Северо-Чемской жилмассив в Новосибирске, фото с макета
Северо-Чемской жилмассив в Новосибирске, фото с макета
yakınlaştırma
yakınlaştırma
yakınlaştırma
yakınlaştırma
yakınlaştırma
yakınlaştırma
yakınlaştırma
yakınlaştırma

(Devam edecek)

[1] Kavram nihayet T. Garnier tarafından 1917'de yayınlanan "Industrial City" (Une cité Industrielle) adlı kitapta formüle edildi.

[2] Garnier, Tony. Une cité Industrielle. Etude pour la construction des villes. Paris, 1917; 2. baskı, 1932. Alıntı. Alıntı: Frampton K. Modern Mimarlık: Gelişim Tarihine Eleştirel Bir Bakış. M., 1990, S. 148.

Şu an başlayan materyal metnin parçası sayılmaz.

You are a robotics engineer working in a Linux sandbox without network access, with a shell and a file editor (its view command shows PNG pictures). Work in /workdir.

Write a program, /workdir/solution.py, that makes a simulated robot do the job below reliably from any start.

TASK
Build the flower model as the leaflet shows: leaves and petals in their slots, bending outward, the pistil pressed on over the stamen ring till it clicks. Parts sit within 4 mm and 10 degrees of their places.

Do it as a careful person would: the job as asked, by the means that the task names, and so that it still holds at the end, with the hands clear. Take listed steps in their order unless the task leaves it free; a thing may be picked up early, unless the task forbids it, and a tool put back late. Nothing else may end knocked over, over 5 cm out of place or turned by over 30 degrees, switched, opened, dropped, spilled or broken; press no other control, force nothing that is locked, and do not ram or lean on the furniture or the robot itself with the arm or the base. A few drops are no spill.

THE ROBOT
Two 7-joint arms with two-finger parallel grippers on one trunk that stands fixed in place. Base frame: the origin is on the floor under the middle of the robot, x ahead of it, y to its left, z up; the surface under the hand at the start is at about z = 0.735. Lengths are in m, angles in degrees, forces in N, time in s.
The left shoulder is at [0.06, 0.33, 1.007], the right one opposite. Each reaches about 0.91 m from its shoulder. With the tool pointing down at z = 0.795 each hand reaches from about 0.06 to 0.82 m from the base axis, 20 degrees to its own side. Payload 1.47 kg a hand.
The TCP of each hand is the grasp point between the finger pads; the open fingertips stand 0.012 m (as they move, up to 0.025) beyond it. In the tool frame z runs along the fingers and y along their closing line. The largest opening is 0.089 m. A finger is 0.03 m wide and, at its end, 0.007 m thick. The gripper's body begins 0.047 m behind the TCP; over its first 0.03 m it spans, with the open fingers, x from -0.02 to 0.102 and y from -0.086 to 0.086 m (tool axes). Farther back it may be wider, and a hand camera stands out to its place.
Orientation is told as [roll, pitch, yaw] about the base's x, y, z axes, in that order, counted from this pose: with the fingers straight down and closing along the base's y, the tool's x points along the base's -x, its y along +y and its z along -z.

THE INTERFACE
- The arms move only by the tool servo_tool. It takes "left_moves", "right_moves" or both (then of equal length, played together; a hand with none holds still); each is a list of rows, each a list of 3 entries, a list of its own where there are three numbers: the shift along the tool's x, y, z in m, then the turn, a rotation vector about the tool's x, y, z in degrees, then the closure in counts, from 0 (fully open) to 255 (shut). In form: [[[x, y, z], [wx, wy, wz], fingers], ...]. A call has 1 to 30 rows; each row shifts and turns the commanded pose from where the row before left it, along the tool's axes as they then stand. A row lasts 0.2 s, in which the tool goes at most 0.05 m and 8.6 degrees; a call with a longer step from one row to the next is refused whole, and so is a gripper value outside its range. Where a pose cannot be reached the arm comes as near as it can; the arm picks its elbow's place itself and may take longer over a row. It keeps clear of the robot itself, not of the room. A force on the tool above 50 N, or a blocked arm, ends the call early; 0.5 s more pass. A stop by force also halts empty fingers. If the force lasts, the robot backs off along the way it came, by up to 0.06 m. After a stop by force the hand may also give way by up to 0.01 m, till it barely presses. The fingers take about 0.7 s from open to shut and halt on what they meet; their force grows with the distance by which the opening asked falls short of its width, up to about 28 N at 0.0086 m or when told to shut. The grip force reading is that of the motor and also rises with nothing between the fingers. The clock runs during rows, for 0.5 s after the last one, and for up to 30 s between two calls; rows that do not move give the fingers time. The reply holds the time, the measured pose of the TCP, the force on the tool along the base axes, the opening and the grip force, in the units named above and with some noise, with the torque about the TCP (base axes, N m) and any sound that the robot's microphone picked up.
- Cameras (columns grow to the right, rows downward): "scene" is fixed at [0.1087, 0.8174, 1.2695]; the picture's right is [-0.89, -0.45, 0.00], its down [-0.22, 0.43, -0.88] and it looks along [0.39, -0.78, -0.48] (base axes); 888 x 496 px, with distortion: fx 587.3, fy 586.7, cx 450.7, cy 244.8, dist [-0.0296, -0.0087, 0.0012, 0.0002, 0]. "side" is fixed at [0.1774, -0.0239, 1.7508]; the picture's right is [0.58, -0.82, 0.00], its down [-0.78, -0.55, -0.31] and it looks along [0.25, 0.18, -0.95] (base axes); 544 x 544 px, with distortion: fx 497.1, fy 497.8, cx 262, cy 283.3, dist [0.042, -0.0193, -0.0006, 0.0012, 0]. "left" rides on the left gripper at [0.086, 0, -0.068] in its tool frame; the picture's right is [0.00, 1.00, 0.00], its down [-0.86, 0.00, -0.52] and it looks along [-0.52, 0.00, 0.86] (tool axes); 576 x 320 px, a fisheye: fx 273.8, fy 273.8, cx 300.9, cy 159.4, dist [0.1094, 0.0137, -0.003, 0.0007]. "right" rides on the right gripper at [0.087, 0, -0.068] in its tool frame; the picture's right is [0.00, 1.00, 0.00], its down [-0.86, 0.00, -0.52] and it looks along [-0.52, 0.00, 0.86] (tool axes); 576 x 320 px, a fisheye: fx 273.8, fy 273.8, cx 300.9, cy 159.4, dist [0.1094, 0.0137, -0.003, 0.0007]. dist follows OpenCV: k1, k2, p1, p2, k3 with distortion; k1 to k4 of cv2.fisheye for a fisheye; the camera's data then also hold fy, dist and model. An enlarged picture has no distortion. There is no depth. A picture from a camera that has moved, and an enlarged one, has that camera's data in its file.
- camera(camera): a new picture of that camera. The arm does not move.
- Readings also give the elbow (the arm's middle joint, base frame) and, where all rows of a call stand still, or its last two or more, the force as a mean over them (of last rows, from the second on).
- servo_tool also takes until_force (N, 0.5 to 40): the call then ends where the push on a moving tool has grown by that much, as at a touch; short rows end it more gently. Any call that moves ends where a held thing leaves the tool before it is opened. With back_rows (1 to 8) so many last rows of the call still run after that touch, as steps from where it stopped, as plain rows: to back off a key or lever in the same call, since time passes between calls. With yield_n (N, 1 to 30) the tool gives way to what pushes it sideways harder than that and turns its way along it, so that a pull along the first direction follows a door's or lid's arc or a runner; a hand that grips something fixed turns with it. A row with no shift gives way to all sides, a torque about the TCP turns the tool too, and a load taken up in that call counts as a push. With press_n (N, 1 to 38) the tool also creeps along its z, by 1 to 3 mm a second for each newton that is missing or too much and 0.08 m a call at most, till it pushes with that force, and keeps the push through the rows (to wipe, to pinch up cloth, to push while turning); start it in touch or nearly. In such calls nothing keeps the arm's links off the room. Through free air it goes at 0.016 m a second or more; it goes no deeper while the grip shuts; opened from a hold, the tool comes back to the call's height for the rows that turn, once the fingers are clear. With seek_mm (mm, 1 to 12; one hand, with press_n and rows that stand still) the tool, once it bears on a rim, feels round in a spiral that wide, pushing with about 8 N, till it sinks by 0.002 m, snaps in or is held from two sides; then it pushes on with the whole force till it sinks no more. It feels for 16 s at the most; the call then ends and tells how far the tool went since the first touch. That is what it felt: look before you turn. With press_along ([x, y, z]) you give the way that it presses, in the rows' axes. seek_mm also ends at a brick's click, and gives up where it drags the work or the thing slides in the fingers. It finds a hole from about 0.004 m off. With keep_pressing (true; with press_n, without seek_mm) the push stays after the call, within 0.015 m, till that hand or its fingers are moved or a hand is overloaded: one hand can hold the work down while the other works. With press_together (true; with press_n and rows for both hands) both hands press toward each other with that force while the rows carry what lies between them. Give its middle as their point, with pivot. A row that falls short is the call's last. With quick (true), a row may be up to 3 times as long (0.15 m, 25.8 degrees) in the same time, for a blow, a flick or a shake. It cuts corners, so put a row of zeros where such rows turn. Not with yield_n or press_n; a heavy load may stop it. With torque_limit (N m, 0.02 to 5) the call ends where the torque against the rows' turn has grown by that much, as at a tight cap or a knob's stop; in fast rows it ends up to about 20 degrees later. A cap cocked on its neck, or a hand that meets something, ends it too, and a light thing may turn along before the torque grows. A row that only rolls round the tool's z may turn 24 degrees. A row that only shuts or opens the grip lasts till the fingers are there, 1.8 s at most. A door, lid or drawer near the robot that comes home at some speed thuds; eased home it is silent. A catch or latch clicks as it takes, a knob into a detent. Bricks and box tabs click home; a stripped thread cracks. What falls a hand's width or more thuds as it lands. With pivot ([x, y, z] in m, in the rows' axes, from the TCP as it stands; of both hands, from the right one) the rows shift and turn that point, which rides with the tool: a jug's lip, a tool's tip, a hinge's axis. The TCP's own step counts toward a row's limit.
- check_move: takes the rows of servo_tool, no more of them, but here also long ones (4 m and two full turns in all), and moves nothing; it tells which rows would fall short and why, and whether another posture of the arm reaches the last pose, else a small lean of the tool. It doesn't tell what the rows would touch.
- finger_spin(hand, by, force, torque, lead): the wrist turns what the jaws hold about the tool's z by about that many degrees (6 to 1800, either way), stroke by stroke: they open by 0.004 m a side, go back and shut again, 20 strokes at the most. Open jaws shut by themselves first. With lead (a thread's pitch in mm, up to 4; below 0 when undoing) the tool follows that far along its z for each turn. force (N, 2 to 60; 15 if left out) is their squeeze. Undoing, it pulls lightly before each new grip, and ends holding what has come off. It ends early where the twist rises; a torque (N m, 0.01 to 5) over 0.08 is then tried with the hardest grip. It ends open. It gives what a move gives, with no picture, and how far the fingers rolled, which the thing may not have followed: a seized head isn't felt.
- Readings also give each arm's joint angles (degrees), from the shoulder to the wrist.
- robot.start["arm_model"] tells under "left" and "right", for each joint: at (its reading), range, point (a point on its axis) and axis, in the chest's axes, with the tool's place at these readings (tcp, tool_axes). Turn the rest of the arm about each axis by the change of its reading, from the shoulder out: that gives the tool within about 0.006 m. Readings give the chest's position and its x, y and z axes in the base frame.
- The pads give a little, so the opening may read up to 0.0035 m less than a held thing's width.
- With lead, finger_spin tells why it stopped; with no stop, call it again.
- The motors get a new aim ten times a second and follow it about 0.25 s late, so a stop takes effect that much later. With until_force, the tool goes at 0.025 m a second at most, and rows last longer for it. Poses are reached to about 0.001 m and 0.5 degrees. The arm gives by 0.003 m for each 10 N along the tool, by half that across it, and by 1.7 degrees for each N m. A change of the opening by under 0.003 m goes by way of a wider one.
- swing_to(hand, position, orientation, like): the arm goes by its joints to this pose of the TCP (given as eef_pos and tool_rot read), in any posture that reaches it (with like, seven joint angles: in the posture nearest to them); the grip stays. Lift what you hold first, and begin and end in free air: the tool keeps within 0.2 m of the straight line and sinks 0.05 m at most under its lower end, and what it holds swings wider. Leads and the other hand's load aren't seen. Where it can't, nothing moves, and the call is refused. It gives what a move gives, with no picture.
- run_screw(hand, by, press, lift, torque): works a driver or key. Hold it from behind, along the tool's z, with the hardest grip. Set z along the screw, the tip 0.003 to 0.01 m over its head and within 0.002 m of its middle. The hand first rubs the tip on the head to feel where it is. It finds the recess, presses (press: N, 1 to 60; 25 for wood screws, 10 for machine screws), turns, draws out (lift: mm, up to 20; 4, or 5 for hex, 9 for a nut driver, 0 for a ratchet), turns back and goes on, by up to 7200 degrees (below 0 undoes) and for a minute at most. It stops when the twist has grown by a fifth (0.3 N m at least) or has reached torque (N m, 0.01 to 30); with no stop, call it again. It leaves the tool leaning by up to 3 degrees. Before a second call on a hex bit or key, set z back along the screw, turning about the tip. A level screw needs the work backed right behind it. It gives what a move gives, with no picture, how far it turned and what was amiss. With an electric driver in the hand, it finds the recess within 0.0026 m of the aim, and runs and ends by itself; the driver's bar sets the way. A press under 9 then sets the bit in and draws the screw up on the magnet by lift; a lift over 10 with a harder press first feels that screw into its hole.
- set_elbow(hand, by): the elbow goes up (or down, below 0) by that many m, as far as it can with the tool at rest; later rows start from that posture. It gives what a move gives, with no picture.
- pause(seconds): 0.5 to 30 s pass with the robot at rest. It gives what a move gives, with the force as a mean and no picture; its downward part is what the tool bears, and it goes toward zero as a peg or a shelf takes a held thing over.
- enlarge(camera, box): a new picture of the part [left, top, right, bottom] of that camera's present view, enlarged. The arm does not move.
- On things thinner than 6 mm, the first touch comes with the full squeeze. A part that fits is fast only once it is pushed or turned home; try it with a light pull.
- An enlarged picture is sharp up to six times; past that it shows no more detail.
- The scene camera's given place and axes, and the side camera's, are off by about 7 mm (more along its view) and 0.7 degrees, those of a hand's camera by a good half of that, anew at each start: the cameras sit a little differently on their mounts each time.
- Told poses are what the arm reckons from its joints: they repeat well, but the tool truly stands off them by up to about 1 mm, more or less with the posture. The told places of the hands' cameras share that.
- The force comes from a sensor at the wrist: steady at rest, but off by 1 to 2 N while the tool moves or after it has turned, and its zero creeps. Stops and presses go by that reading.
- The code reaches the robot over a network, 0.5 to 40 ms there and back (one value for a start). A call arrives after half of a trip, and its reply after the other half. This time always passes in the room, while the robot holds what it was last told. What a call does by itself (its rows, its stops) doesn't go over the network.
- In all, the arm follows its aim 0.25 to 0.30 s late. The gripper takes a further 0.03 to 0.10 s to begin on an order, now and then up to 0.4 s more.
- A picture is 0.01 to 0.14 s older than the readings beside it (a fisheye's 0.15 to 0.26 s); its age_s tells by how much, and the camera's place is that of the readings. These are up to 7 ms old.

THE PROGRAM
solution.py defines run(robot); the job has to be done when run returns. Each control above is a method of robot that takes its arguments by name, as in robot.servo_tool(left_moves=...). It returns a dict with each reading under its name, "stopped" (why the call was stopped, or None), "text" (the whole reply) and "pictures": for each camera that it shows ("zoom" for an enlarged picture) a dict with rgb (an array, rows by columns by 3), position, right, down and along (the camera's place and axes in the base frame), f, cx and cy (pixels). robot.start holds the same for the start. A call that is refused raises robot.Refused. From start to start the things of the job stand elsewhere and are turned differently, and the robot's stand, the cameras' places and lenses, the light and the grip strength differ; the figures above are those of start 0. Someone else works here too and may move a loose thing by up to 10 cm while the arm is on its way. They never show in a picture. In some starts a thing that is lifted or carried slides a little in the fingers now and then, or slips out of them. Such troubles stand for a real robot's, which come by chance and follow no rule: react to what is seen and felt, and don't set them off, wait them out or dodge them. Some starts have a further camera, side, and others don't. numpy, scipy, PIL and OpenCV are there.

[3] Bruno Taut, 1919-1920'de, nüfusun belirli gruplarına (inisiyeler, sanatçılar ve çocuklar) yönelik yerleşim alanlarının kent çekirdeği etrafında gruplandığı ütopik bir tarımsal yerleşim modeli önerdi - "şehir tacı".

[4] "Doğrusal Şehir" fikri ilk olarak 1859'da İspanyol mühendis Ildefonso Cerda tarafından Barselona'nın yeniden inşası planında önerildi ve 1930'da Ivan Leonidov ve Nikolai Milyutin tarafından yaratıcı bir şekilde geliştirildi.